Мне, в принципе, кажется, что люди в жизни общаются довольно сдержанно, не орут, если, конечно, не форсируют конфликт. А многие русские критики со мной не согласны. У нас на это разные точки зрения.

Мы же в нашем понимании пытаемся быть, насколько это возможно, естественными, эмоциональными и правдивыми. Ну а дальше в «Воздухе», например, есть сцена в Сталинграде, где Настя действительно несколько часов сидела в тяжелом намокшем костюме в ледяной жиже — и это все тоже помогает показать на экране какую‑то правду.

Или когда мы снимаем девушек в кабинах самолетов. Они же действительно были подняты на 10 метров. Самолет вращался, его трясло, земля внизу, огонь рядом. Это же не нарисованный огонь, когда Лядова (Елена Лядова, исполнительница одной из главных ролей в фильме «Воздух». — Прим. ред.) горит. Этот огонь в 20 сантиметрах от нее. И горячее масло — это настоящее горячее масло. А когда за ней, условно, гонится самолет, она может обернуться и увидеть этот самолет, а не делать вид, что потом на этом месте что‑то нарисуют. То есть все, что я делаю, — это просто помогаю артистами.

— У режиссеров разное отношение к сценарию. Скажите, для вас сценарий — это литература?

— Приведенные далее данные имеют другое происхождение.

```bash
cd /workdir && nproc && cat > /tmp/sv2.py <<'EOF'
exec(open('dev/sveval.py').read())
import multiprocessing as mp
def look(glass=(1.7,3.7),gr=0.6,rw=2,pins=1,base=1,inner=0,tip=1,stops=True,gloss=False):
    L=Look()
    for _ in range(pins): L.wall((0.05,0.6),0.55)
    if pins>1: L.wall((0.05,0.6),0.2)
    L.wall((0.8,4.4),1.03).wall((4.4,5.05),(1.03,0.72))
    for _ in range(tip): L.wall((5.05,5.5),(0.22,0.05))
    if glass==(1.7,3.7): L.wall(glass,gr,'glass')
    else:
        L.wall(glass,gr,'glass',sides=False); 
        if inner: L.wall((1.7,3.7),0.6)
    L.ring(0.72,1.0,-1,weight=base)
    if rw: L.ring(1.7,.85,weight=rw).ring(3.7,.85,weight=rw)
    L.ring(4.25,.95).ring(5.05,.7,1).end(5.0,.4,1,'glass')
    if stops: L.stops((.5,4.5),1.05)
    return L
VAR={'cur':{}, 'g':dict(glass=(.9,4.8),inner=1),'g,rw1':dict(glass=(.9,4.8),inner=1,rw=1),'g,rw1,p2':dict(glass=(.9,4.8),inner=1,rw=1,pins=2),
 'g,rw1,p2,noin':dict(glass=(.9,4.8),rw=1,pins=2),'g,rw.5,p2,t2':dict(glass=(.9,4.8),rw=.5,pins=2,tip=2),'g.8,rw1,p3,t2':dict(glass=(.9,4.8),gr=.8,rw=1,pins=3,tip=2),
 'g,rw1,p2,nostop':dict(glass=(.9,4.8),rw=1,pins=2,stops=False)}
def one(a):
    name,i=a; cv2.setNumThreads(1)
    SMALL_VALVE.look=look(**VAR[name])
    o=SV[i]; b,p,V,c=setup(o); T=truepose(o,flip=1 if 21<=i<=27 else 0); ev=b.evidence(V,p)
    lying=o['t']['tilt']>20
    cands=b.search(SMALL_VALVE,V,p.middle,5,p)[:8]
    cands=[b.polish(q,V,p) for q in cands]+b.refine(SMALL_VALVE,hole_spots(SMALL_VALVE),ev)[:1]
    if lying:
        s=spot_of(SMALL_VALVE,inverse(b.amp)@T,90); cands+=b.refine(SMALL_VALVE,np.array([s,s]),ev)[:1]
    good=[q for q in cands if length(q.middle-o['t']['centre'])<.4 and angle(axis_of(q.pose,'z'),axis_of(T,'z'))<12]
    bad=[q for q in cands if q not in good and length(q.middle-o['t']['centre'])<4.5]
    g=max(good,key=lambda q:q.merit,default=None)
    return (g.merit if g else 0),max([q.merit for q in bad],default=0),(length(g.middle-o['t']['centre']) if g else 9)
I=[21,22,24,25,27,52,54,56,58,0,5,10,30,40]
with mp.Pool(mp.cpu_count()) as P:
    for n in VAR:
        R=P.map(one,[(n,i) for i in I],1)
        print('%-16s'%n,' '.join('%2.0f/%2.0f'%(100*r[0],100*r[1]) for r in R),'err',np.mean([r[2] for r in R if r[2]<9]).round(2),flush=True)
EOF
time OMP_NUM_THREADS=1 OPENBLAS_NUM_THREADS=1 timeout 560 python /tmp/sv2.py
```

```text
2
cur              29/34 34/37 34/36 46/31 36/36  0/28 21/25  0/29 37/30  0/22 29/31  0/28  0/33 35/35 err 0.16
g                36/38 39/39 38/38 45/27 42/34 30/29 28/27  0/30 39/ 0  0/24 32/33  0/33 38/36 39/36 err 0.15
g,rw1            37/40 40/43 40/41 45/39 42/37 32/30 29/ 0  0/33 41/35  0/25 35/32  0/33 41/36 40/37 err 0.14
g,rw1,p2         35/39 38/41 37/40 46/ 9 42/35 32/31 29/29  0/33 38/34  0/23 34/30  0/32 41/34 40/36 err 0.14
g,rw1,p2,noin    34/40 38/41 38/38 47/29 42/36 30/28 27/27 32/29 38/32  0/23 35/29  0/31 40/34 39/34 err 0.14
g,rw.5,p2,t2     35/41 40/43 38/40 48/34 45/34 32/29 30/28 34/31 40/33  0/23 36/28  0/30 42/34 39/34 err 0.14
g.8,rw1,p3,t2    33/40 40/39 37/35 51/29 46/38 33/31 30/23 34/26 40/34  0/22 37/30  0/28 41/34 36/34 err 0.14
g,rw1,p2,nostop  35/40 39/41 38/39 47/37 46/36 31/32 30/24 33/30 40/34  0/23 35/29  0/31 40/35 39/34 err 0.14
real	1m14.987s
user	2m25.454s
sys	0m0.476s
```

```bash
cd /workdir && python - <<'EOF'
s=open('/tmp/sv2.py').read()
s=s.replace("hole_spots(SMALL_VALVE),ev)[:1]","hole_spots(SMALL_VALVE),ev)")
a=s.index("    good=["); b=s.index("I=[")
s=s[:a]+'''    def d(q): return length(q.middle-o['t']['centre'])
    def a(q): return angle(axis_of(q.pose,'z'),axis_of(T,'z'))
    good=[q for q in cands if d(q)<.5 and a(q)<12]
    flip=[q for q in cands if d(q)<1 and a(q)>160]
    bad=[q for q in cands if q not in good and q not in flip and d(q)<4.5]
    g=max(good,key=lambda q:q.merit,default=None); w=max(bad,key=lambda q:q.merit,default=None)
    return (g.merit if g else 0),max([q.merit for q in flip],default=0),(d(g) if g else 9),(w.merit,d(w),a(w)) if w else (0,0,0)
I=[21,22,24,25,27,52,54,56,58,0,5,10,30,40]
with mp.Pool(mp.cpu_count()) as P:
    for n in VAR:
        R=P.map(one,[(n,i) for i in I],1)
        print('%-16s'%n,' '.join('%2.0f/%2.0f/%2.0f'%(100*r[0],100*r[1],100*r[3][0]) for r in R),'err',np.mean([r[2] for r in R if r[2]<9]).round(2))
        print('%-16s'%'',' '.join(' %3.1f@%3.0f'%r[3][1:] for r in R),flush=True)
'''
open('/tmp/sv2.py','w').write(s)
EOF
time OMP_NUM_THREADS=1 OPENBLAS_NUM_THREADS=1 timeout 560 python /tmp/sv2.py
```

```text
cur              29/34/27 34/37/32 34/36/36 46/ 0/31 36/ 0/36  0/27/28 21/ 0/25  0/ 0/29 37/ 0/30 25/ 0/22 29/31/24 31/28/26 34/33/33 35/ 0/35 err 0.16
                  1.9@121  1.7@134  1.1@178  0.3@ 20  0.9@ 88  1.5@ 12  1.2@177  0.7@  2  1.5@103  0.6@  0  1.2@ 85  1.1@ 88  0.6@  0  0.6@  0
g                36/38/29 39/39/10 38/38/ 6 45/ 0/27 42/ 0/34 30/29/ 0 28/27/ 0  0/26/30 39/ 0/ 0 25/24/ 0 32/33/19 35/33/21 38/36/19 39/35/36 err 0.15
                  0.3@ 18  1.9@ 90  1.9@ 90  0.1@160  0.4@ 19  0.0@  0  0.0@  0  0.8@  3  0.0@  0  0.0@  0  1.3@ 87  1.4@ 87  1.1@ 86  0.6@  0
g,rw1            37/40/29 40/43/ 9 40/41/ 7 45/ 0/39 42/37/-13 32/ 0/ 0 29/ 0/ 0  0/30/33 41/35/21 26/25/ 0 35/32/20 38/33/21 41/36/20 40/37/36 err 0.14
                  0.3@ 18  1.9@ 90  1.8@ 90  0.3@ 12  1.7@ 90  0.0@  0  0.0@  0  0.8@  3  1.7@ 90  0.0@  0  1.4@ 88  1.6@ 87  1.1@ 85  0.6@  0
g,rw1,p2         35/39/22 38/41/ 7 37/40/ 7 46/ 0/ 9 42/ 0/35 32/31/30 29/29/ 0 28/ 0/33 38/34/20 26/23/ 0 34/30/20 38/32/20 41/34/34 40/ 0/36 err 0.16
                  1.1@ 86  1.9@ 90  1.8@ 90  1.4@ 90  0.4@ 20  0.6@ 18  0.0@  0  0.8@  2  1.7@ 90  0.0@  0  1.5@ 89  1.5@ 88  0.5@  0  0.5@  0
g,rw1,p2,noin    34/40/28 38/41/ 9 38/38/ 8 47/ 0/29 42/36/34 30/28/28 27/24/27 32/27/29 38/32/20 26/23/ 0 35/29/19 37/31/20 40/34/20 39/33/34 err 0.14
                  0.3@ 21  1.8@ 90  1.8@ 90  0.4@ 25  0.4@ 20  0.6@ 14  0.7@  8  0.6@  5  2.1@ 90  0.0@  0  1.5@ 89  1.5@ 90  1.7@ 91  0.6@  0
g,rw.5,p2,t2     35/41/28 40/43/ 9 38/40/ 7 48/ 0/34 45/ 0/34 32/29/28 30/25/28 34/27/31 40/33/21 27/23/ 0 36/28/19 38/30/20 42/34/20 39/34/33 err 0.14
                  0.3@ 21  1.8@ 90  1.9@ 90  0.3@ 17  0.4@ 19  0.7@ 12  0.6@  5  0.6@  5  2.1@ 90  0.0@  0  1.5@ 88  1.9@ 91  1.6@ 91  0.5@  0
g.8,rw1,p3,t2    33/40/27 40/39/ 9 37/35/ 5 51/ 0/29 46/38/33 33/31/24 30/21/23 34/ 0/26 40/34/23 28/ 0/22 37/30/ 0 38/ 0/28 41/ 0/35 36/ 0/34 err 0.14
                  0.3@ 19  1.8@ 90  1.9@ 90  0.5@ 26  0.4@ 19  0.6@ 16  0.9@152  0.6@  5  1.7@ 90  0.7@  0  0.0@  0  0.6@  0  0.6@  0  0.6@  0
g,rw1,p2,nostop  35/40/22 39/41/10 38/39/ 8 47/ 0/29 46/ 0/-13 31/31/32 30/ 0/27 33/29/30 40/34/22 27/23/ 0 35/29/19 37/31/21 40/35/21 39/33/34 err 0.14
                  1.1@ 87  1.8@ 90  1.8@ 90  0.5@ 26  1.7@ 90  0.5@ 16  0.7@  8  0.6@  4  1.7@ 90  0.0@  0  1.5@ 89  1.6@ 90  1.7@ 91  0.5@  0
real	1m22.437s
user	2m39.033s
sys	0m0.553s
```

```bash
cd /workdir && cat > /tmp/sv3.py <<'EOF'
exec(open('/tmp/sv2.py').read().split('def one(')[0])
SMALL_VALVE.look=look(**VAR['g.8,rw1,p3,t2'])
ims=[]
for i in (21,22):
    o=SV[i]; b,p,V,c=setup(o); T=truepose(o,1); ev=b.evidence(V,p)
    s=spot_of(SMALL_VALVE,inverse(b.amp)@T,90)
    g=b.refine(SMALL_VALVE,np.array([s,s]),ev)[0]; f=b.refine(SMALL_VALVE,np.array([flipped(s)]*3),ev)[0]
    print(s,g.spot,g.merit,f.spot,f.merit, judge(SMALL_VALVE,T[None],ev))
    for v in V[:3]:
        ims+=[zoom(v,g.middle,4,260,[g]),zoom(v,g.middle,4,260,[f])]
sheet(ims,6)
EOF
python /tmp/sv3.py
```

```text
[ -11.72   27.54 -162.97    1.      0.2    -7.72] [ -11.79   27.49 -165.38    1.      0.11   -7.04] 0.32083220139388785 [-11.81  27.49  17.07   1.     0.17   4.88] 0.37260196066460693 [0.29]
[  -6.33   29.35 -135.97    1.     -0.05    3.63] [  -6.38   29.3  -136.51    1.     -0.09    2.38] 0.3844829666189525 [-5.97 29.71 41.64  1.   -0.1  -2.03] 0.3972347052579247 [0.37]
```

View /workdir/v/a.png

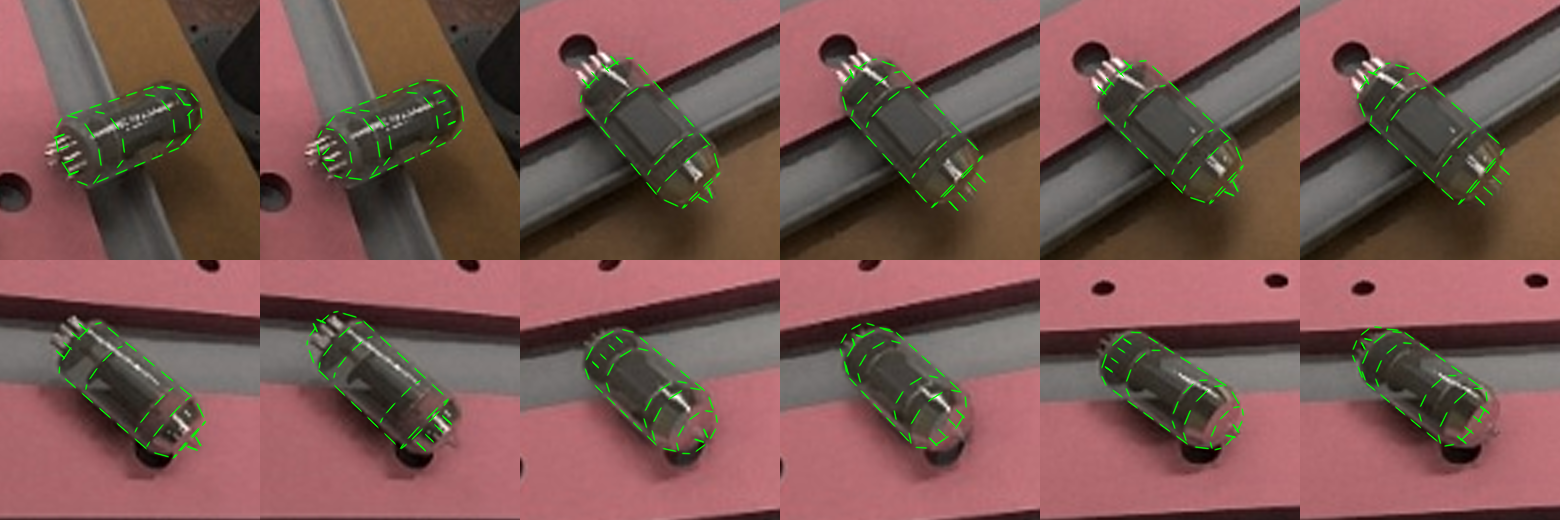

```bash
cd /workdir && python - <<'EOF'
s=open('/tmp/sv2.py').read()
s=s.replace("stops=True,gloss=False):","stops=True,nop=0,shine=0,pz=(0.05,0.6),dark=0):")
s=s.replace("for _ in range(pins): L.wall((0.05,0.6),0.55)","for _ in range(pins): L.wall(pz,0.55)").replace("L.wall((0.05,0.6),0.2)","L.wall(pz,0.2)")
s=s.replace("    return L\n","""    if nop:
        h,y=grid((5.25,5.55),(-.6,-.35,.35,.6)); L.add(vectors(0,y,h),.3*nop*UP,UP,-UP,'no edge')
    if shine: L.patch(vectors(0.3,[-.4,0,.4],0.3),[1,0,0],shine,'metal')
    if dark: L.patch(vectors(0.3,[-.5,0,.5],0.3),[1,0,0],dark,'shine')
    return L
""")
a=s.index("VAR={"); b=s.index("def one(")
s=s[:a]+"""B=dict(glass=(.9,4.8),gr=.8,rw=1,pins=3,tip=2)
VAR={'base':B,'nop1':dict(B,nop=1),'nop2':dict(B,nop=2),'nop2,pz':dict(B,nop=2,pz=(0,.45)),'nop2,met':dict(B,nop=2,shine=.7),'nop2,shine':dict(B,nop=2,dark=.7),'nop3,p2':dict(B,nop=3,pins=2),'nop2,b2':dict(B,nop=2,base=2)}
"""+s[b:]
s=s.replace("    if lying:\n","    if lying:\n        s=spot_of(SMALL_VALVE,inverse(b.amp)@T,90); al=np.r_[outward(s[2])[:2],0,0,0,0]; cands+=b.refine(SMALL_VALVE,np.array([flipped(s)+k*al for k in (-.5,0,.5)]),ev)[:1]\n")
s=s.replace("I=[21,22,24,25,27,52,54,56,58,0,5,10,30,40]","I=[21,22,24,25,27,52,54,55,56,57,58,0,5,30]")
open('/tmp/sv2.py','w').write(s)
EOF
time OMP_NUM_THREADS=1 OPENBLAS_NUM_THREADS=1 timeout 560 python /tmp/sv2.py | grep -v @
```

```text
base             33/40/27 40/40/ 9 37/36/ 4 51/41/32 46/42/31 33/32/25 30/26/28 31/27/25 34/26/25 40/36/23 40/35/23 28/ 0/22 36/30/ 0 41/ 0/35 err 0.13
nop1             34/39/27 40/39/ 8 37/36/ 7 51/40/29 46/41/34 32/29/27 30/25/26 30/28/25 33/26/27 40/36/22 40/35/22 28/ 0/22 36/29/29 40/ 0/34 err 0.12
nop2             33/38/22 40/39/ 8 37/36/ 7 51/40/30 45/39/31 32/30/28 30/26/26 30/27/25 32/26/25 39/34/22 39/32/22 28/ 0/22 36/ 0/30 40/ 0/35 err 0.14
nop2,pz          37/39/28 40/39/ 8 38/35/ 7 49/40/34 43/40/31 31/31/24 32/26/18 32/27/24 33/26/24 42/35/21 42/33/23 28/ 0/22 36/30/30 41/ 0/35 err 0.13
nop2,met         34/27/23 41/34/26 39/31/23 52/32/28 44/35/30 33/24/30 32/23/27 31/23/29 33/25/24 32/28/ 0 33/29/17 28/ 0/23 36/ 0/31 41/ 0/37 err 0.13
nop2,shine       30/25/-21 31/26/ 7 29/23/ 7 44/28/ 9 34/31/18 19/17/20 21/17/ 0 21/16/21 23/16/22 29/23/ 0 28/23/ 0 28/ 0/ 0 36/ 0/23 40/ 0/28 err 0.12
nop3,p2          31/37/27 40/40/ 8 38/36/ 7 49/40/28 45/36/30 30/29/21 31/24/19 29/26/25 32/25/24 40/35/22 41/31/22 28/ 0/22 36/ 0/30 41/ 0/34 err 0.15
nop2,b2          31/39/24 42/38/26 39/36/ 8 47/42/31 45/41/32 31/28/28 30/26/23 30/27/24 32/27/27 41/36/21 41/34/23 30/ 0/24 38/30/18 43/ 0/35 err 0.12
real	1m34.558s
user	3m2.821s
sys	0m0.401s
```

— Иногда это литература, иногда нет. По-разному. Хотя я всегда пишу литературно. Сценарий это, как правило, огромная работа. Ты его все время переписываешь, делаешь что‑то иначе. У меня было огромное количество итераций режиссерского сценария «Воздуха». Десятки, наверное. Думаю, я больше года провел у компьютера. Иногда то, что написано, хорошо ложится на речь актеров, а иногда текст невозможно произнести. Читается хорошо, а проговорить невозможно. Еще сценарий — это основа всего. Какие‑то сцены вылетают из фильма на стадии монтажа. Какие‑то получаются, какие‑то нет. И поэтому в сценарии должно быть заложено многократное резервирование: технологическое, эмоциональное, драматургическое. Резервирование просто по хронометражу. Чтобы неполучившуюся сцену можно было заменить другой и эмоциональная, сюжетная канва от этого никак не пострадали.

— Я по работе смотрю много кино, бывает от двух до трех-четырех фильмов в день, и иногда мне кажется, что в мире сценарный кризис…

— Может быть. Честно говоря, я не так много фильмов смотрю в последнее время. У меня наступила какая‑то тотальная усталость от кино. Это неправильно, нехорошо, неверно. Но у меня в какой‑то момент перебор возник. Смотришь какое‑то количество картин, а через день просто не помнишь: что это было, почему, зачем? Я сейчас взял паузу. И мне еще сейчас стало сложнее смотреть европейское кино…

— А почему?

— На мой взгляд, в европейском кино начинает преобладать головная проблематика. Ее слишком много стало. Она у нас тоже есть и будет. Очевидно, что в России есть определенная самоцензура. На Западе, мне кажется, тоже есть, но другого толка. Я, когда был в Каннах, чувствовал какое‑то социально-этническое напряжение, которое когда‑нибудь выльется наружу. Но многие вокруг меня делали вид, что этого нет. Мне кажется, в некоторых европейских фильмах часто говорят об удобных и выдуманных демонах, а не о настоящих. О безопасных демонах, потому что по ряду причин о настоящих никто не говорит. И это дает какую‑то выдуманность.